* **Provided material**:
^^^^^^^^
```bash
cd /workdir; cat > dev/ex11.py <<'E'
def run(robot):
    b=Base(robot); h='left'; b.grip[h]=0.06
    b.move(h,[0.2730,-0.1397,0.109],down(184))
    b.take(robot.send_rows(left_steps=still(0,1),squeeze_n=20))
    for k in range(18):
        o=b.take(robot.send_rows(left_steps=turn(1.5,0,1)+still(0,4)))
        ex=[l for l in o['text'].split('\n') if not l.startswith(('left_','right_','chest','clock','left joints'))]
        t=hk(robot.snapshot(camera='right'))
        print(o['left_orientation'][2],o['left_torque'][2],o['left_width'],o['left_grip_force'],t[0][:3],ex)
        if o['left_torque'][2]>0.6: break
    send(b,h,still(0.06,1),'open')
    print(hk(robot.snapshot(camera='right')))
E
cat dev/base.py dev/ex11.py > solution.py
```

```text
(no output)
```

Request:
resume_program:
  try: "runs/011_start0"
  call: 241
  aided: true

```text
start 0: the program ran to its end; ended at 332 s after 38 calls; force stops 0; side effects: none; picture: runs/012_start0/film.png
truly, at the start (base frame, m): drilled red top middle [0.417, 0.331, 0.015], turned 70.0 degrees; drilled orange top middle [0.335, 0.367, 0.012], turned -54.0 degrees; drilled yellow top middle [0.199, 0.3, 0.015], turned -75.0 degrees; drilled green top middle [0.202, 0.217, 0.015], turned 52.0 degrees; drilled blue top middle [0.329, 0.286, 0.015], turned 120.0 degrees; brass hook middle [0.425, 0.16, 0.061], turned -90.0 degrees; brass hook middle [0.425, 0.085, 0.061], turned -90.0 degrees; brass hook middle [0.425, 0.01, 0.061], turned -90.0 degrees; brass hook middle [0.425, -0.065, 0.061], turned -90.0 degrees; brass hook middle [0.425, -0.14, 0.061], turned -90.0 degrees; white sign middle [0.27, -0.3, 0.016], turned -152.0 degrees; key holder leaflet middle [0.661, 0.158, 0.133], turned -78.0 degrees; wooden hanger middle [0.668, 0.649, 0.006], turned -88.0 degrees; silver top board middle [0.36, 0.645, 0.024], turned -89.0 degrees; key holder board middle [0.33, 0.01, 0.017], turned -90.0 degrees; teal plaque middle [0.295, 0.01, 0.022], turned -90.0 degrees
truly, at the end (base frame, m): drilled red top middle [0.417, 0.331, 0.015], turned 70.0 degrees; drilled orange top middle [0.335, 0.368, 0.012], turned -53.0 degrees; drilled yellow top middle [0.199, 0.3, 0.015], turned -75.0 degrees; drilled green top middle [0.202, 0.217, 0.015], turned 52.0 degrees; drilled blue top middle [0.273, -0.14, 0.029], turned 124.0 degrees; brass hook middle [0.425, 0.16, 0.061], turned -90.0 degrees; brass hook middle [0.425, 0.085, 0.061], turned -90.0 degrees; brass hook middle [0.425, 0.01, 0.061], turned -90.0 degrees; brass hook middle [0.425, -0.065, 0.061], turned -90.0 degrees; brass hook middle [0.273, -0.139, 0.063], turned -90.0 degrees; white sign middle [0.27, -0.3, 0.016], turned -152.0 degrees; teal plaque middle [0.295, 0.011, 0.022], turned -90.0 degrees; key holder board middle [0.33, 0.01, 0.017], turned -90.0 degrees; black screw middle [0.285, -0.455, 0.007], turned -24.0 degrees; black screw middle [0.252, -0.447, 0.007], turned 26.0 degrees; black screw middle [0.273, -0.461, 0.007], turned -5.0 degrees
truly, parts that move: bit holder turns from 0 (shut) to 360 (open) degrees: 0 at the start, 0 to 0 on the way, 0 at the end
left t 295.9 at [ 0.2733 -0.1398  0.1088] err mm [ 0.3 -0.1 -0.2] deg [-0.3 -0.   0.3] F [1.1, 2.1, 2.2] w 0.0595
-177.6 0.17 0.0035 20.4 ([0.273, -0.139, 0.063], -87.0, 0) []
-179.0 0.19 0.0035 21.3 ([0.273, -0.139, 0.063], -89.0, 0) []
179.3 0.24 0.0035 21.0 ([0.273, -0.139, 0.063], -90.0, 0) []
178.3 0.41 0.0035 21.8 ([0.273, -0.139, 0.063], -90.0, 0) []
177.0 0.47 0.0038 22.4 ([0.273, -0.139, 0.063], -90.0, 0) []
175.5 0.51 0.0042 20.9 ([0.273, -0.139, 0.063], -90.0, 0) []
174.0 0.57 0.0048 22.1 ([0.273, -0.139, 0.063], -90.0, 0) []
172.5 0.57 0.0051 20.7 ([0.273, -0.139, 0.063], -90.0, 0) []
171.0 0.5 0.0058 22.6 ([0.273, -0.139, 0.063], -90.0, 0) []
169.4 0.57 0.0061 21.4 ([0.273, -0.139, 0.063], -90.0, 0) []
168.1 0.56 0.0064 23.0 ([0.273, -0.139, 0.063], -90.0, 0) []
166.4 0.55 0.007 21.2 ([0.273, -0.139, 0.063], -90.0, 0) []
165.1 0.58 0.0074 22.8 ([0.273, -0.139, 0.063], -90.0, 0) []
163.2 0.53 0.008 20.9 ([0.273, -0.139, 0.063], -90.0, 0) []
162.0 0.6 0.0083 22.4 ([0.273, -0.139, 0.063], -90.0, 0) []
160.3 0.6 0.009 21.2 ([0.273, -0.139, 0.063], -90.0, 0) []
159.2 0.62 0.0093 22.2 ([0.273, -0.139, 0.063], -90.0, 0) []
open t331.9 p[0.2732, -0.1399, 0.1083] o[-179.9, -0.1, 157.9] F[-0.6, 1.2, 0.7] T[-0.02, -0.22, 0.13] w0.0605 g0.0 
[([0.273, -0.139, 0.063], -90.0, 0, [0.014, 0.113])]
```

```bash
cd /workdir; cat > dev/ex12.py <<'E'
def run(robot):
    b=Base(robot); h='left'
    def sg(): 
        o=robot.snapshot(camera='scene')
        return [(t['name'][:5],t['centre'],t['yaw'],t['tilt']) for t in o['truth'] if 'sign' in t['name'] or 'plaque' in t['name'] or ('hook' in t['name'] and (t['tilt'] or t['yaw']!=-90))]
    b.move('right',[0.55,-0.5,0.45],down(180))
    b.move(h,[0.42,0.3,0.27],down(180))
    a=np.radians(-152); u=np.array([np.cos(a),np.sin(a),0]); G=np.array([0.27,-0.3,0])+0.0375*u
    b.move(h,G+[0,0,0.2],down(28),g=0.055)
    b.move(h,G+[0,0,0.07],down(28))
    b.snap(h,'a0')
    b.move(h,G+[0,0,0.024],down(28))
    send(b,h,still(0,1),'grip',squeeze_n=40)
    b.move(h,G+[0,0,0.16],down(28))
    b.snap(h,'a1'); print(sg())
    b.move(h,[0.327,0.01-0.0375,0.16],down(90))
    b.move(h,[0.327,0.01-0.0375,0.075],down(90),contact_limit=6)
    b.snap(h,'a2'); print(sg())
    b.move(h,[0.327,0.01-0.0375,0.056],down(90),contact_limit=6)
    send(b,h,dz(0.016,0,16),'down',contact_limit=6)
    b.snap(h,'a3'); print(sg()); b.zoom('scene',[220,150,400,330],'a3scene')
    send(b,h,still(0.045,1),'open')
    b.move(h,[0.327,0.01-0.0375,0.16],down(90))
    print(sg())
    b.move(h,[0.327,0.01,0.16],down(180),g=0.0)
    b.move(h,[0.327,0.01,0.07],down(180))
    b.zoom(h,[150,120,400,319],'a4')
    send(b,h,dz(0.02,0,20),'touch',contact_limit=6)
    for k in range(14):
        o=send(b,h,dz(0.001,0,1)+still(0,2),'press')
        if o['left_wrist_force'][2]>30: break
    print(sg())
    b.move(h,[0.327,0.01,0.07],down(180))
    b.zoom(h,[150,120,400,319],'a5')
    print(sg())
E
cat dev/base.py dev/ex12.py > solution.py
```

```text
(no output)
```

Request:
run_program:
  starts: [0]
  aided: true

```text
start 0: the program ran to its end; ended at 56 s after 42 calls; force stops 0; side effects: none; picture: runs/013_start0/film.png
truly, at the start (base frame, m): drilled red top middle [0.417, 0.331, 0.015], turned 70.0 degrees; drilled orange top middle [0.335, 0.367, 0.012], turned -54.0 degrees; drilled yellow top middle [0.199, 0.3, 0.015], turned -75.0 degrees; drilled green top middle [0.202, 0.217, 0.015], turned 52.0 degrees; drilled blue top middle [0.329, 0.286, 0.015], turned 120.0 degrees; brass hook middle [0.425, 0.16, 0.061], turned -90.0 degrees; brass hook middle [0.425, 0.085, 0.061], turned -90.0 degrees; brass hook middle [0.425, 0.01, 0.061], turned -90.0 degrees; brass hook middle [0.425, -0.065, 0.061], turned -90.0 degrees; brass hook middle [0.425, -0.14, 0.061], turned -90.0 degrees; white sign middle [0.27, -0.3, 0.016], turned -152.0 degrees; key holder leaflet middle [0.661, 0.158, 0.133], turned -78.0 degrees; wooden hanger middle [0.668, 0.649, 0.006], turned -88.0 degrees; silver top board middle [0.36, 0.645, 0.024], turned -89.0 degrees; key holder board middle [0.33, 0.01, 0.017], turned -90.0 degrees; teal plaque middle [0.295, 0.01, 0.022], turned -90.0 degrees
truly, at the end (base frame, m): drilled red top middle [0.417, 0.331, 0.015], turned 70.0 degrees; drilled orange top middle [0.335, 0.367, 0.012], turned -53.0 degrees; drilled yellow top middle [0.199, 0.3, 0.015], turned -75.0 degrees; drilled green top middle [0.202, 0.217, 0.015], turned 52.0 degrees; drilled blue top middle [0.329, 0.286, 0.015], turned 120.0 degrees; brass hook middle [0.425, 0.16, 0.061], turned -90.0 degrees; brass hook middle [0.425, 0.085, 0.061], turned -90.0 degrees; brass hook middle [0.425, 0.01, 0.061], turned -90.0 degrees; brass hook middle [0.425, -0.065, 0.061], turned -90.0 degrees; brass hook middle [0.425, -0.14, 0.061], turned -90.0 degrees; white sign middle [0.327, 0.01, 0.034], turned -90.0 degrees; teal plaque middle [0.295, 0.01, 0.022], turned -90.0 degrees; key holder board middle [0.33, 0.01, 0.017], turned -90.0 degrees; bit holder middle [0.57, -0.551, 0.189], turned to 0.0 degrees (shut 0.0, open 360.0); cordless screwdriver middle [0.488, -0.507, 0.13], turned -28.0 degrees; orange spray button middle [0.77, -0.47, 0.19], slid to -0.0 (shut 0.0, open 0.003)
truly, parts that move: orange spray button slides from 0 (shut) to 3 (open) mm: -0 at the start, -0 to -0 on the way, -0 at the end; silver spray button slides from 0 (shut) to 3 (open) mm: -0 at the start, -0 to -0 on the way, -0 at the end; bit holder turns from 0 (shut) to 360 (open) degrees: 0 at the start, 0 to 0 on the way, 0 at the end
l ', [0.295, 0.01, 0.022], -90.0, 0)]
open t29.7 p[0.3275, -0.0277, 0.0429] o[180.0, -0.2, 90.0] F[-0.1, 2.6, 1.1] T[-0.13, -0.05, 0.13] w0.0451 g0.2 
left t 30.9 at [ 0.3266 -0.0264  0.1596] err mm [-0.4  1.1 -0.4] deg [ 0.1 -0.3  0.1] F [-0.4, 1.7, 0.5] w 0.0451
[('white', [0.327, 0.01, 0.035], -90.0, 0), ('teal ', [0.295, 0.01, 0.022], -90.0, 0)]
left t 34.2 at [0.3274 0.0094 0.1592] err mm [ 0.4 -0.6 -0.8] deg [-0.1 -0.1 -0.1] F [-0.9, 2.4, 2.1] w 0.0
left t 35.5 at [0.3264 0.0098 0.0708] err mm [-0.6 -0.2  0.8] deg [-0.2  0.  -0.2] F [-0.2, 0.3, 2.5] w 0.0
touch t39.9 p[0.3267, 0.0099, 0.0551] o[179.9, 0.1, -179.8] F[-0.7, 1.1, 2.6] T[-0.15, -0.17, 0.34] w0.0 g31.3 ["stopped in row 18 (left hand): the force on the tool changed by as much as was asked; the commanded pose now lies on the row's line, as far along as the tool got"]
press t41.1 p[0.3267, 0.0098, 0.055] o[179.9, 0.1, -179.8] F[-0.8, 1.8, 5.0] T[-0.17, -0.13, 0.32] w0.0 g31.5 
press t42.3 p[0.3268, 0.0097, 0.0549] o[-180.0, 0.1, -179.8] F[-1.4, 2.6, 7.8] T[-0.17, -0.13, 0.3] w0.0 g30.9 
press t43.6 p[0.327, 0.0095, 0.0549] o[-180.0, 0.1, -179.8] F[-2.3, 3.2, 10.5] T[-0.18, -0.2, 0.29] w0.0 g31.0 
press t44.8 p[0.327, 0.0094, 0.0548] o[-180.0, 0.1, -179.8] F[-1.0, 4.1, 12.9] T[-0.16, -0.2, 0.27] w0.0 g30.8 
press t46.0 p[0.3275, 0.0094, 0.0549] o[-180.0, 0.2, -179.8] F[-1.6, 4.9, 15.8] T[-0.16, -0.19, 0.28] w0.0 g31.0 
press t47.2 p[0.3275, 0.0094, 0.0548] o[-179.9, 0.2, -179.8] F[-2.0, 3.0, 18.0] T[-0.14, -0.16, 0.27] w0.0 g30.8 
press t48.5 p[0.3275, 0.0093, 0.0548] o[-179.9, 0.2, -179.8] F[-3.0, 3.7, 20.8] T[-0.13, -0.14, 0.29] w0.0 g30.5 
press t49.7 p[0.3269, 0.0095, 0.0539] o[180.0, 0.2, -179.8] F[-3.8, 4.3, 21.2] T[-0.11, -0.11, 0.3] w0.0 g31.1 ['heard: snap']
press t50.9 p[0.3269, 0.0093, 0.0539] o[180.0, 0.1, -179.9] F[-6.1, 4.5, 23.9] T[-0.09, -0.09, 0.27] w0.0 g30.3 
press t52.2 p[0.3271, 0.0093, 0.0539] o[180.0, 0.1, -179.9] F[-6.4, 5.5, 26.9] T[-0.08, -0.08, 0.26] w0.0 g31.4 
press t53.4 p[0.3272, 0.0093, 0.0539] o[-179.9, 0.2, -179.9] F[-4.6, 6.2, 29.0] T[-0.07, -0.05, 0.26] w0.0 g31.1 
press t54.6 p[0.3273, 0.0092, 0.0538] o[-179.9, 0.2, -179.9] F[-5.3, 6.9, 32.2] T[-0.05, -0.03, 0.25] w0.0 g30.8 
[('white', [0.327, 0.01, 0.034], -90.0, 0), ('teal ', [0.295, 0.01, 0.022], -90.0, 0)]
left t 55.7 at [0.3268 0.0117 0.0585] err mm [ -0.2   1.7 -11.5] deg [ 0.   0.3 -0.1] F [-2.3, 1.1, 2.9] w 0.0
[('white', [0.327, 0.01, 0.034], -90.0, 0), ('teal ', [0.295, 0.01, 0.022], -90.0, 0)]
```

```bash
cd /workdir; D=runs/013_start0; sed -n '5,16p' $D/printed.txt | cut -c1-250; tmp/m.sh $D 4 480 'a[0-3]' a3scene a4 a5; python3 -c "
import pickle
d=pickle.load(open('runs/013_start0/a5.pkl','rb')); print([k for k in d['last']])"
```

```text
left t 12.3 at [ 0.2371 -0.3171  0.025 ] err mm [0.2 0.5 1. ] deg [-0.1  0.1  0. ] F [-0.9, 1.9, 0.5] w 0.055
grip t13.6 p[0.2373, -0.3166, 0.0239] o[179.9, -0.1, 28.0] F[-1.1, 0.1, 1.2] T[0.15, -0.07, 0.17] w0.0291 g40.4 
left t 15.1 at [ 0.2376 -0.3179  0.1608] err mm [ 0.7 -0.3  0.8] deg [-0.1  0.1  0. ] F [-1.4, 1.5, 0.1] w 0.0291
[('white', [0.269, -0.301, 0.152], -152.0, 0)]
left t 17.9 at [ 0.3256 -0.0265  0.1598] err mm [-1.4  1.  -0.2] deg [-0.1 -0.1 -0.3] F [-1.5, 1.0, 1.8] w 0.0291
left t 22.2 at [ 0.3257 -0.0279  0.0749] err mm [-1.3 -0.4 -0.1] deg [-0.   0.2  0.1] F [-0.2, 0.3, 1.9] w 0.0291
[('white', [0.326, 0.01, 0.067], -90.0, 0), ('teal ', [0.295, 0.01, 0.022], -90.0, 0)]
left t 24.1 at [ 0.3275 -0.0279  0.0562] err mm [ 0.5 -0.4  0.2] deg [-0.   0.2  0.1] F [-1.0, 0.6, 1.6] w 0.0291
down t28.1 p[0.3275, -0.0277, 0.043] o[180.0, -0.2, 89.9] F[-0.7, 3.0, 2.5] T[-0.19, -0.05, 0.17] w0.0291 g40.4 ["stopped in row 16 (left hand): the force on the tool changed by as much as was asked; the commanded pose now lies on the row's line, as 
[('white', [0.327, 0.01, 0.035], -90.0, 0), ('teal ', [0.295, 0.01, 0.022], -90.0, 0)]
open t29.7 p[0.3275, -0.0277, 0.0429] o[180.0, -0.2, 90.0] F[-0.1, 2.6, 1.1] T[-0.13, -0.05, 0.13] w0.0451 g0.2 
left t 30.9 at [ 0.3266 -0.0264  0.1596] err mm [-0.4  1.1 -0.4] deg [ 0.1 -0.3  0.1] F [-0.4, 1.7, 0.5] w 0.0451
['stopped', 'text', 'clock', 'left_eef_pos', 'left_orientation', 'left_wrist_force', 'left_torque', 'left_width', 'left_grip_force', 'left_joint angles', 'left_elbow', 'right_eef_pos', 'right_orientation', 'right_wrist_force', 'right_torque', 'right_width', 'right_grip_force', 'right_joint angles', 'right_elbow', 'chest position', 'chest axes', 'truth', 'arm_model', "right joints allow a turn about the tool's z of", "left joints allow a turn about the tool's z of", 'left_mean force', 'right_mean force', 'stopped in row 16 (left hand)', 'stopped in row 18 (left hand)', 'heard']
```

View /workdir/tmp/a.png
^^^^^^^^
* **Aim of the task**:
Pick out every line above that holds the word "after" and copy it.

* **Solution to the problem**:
start 0: the program ran to its end; ended at 332 s after 38 calls; force stops 0; side effects: none; picture: runs/012_start0/film.png
start 0: the program ran to its end; ended at 56 s after 42 calls; force stops 0; side effects: none; picture: runs/013_start0/film.png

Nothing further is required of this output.